Malone refutes Howard by bringing in the third line of the quote, which Howard ignores in his speech. To shield the people indefinitely from the consequences of a lie, the quote says, the State must “use all its powers to repress dissent, for the truth is the mortal enemy of the lie.” This means there is no check on State power, as Howard claims, because the State will never be held accountable for the consequences of its lies. Indeed, Malone says, in modern times the State no longer needs to repress dissent at all, but simply “drown it out. Media outlets…owned by a few powerful and like-minded friends” define public opinion today, and dissenting voices are never heard.
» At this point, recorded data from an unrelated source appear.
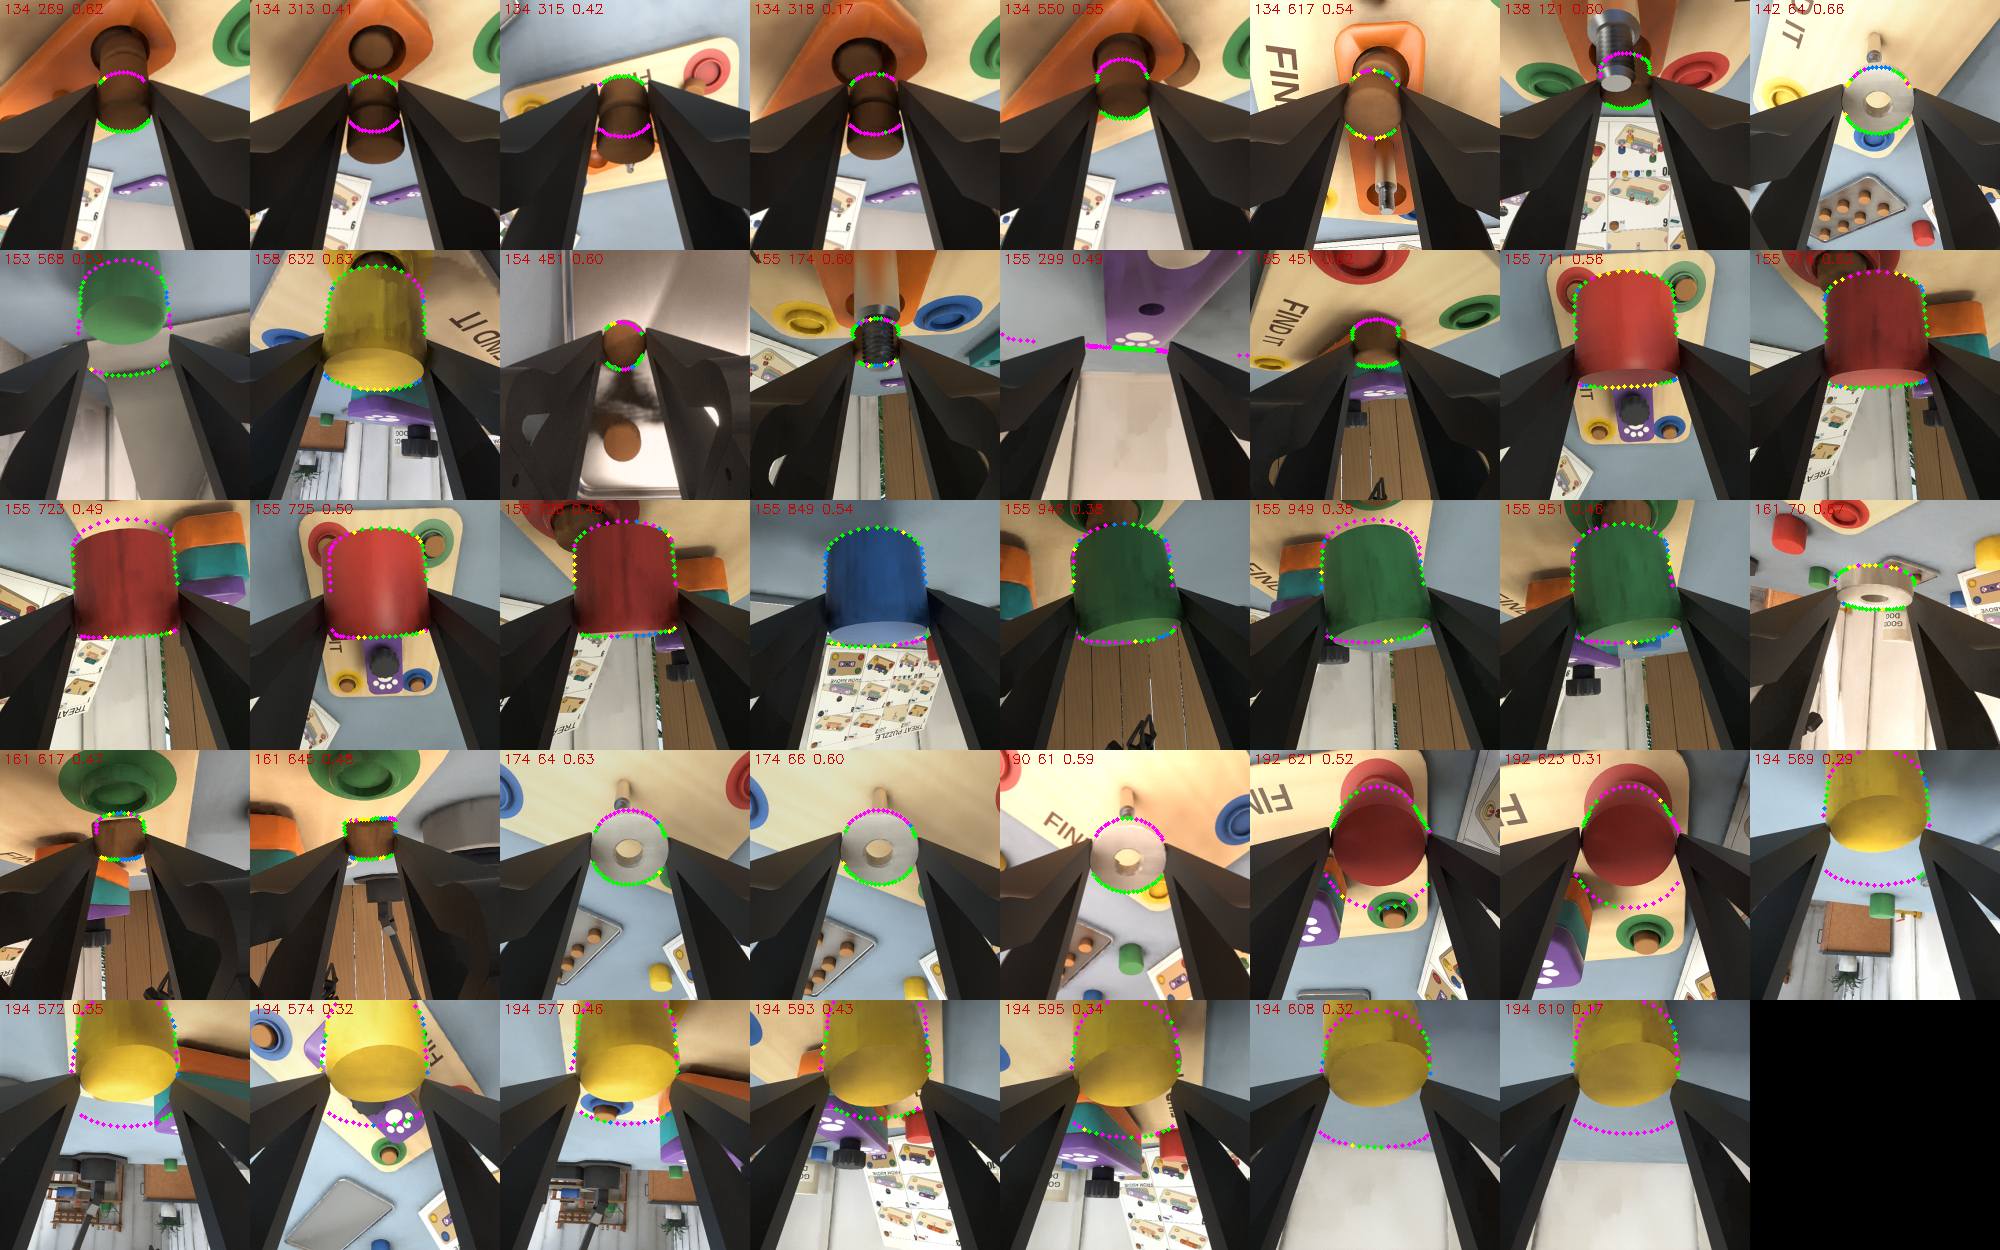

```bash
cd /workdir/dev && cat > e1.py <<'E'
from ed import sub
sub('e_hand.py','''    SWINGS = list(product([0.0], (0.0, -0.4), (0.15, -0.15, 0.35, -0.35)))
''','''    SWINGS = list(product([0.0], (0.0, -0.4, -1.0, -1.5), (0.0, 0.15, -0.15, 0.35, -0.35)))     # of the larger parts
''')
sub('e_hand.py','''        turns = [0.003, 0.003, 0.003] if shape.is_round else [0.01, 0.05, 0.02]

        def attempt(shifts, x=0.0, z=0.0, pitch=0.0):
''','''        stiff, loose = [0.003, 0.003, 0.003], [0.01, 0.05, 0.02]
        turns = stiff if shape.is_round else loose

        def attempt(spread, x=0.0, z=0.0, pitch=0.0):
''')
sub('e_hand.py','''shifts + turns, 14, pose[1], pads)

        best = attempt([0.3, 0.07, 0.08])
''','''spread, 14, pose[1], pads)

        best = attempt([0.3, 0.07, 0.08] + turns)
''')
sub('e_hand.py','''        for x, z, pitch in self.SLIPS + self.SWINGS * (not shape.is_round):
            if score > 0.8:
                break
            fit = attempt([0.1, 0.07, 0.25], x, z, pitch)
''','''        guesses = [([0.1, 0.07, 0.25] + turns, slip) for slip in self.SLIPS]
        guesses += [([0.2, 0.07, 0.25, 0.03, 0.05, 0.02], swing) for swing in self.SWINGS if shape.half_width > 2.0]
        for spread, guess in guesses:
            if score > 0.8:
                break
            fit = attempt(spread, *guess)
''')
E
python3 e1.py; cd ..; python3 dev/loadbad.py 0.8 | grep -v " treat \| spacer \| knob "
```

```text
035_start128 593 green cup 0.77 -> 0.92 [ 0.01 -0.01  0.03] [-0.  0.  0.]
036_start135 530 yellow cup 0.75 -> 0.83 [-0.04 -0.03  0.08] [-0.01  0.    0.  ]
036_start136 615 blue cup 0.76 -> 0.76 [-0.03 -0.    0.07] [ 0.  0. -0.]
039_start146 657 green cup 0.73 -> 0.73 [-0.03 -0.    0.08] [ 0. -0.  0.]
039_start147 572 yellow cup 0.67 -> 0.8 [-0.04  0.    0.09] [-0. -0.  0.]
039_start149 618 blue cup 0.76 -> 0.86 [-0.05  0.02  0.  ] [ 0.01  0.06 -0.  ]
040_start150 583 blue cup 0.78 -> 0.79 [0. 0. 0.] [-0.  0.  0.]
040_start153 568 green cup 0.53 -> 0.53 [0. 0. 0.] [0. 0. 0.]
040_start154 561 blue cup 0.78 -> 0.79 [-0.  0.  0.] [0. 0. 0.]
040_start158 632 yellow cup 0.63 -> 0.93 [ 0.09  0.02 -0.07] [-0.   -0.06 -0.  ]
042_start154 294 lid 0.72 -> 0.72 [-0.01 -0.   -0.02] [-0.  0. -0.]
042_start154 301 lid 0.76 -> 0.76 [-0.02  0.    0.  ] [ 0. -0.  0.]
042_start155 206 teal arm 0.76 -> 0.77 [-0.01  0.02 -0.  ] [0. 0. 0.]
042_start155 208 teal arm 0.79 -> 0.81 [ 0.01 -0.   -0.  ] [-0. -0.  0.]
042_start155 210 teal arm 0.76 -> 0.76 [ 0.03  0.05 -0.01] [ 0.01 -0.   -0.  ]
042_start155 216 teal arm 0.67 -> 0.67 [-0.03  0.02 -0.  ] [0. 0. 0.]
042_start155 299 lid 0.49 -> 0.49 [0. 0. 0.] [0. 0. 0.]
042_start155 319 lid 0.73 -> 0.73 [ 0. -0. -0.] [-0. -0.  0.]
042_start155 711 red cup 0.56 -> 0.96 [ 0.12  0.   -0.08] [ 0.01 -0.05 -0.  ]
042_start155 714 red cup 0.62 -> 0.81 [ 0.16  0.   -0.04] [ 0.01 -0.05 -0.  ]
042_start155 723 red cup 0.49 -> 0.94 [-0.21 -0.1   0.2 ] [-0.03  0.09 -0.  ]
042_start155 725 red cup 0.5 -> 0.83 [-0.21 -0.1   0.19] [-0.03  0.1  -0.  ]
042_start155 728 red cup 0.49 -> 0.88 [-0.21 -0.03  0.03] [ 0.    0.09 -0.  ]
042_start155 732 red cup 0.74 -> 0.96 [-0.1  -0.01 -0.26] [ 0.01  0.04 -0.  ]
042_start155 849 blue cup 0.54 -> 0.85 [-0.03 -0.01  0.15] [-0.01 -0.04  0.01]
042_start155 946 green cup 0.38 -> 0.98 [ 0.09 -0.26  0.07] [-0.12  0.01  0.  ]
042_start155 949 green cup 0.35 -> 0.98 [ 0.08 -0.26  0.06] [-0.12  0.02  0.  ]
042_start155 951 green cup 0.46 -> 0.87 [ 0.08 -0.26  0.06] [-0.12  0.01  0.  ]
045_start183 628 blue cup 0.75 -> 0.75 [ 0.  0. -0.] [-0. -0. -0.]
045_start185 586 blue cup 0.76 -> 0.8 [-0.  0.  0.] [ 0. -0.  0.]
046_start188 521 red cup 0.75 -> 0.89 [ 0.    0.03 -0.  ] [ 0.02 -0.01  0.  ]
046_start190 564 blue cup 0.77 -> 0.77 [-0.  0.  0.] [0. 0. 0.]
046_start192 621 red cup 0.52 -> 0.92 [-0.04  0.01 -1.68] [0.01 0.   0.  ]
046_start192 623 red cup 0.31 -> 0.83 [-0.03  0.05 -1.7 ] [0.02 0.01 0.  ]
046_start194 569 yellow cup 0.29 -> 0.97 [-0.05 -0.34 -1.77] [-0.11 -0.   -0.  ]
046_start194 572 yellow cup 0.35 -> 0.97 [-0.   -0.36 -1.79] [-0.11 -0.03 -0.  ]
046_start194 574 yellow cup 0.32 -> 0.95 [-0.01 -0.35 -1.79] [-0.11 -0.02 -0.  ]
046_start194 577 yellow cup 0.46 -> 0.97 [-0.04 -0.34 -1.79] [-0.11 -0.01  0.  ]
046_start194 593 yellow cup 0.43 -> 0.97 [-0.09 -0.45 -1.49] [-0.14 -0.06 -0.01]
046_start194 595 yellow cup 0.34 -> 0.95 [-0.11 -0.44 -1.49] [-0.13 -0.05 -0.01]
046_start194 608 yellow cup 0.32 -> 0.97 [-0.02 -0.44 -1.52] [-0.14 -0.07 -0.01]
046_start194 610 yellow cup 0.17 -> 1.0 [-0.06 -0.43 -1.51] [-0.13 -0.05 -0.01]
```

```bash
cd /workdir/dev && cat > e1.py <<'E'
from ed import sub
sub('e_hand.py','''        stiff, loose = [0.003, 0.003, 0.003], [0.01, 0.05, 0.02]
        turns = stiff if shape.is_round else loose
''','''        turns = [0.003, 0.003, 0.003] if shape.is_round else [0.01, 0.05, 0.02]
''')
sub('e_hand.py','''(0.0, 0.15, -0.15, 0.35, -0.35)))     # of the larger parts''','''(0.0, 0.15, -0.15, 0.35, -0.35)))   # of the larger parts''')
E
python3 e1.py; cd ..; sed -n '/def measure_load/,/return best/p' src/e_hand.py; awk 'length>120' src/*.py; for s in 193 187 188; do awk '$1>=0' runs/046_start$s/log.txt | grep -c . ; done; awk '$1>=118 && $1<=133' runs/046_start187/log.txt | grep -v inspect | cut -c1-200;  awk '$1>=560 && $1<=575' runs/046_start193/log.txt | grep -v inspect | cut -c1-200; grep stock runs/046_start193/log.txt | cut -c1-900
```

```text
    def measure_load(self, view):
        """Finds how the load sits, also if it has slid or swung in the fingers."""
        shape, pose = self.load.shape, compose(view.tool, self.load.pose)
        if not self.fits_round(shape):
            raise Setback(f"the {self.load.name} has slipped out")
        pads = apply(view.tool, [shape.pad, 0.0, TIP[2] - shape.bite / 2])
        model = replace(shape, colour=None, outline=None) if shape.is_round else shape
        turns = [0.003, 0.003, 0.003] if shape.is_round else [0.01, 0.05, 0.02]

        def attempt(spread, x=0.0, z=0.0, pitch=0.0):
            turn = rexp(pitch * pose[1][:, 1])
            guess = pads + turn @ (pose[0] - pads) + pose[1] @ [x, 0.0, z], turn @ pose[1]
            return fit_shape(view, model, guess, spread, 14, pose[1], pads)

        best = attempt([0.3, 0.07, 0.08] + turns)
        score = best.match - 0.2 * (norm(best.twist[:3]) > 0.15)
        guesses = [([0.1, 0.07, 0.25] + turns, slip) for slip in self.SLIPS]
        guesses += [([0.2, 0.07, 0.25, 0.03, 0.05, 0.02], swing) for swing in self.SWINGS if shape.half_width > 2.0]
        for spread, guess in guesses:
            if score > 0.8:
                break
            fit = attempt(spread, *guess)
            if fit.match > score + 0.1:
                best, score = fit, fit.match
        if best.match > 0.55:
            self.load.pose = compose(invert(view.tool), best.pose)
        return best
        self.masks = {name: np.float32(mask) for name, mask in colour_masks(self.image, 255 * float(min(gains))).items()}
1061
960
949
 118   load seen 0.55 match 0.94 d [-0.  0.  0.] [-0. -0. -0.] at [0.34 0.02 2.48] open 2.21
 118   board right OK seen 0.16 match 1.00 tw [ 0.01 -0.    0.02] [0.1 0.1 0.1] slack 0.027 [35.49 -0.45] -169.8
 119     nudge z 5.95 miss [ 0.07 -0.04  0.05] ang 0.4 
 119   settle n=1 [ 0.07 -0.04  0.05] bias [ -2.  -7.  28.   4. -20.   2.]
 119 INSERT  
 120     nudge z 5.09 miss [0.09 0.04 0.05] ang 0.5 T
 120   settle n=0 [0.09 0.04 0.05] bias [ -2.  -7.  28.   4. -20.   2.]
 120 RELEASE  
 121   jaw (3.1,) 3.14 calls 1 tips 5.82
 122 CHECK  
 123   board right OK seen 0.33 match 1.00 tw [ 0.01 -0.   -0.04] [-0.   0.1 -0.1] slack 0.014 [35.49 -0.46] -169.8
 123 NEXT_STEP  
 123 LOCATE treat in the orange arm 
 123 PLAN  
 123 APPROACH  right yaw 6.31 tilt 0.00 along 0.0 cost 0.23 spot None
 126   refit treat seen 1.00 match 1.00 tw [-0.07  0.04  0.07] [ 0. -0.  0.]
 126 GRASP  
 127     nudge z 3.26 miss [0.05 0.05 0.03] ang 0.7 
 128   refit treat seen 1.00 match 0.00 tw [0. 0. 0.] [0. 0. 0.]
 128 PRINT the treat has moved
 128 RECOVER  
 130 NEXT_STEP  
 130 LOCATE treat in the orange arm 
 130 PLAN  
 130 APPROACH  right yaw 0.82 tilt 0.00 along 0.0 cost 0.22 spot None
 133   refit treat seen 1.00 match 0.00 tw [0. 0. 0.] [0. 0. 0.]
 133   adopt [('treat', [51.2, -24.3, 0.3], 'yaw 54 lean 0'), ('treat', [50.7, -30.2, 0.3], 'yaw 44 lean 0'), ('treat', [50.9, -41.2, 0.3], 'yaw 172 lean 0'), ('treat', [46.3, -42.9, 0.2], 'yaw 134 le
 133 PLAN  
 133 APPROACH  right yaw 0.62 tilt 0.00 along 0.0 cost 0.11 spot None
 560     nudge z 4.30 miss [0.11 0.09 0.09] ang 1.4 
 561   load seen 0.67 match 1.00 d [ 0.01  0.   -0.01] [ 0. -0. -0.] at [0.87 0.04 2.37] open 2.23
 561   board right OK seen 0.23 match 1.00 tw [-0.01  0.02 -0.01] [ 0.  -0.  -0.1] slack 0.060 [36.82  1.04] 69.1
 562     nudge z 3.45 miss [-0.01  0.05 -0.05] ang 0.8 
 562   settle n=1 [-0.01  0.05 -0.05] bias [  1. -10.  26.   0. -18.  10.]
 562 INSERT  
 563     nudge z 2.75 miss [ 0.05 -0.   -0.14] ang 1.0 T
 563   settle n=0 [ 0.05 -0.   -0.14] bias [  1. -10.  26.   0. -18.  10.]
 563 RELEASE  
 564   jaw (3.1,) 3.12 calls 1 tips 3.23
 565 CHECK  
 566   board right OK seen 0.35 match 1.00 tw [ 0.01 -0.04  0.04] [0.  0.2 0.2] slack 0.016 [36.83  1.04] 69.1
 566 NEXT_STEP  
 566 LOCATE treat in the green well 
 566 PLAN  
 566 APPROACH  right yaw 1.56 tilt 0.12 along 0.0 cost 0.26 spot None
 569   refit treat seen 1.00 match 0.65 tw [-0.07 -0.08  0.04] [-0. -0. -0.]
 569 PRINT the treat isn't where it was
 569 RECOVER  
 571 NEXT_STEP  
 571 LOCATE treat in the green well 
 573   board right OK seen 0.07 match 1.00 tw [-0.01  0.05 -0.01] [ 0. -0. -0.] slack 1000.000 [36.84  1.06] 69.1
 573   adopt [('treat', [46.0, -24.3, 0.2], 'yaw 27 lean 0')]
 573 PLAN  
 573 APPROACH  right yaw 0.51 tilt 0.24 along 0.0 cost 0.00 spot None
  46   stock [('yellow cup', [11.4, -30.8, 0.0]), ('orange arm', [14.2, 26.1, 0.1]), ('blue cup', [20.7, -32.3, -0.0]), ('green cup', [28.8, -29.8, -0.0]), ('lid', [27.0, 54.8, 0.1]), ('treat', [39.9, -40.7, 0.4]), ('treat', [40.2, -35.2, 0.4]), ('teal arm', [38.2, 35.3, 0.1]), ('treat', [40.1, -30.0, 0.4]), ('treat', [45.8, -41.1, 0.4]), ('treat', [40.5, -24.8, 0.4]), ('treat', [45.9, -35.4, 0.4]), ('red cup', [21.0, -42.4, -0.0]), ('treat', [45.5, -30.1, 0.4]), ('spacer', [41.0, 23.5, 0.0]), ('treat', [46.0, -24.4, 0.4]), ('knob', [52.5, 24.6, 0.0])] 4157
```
The meta-level to all this is that we’re arguing about a quote which, itself, is very likely fabricated. The power of the quote comes from the idea that it’s Goebbels who said it — but Bytwerk, in his research, failed to find an original German source. So if Goebbels isn’t the author of the quote, then who is? And how does that change our sense of the quote’s meaning, or its value in any debate?

My own interest in the quote, and the reason I researched it further, comes from a fascination with its final phrase: “Truth is the greatest enemy of the State.” This phrase isn’t emphasized by Malone, and it is ignored entirely by Howard. But what sort of vision of the State did the Nazis have, I wondered, if they saw truth as its greatest enemy? It must have been a deeply nihilistic vision, because Goebbels seems to be arguing (if, indeed, he really said it) that lies are vital to the functioning of the State — that lying, and thus repression, are the very nature of State power. This certainly fits with what we think of the Nazis, but it’s troubling to those of us who believe that power comes from the people, and is only delegated by the people to the State. I wanted to learn more about the quote’s context — what speech did it come from? what did Goebbels say before and after? — but discovered that, on the Internet at least, there is no context. It’s a free-floating quote, nothing more.

So, the Big Lie Quote is itself a Big Lie? And the Nazis never claimed that truth is the enemy of the State? Yet many people today — perhaps even the majority! — seem convinced that State power can sustain itself only through secrets and lies, which are the subject (and the title) of Malone’s article. Indeed, we’ve gotten new proof that our paranoia is justified, in the form of revelations that our private phone and Internet communications are being sucked into vast databases by the surveillance arm of the U.S. government, to be stored, perhaps forever, on servers buried deep in the Utah mountains. (Does this surprise anyone? I thought it was already an open secret!) The degree of fraud and insider dealing, and the lack of subsequent prosecution, in the 2008 financial crisis — or among defense contractors in the Iraq War — are further grounds for a deep and abiding cynicism in our government. The fact that the election of a supposedly progressive president has only strengthened the security state and pushed its secrets deeper underground is the final, ironic twist. It’s over, Joe! No matter how you squirm, the net will tighten.

So is truth really the enemy of the State, whether Goebbels said so or not? If it is, then the State must have nefarious interests of its own, opposed to those of its people. But can’t we imagine, instead, a State dedicated to spreading truth, because truth helps to serve the people’s interests? I refuse to believe that State power, as such, is incompatible with transparency and truth. To say that is to accept that democracy is always and forever a sham. That can’t be! The trouble is that we’ve too easily come to accept a cynical vision of the “necessities” of power, and we’ve got to stop living in that paranoid, nihilistic world. So how do we get from here, to the world as it should be — a world where everyone can see and debate the truth? What steps should we take? What is the first step?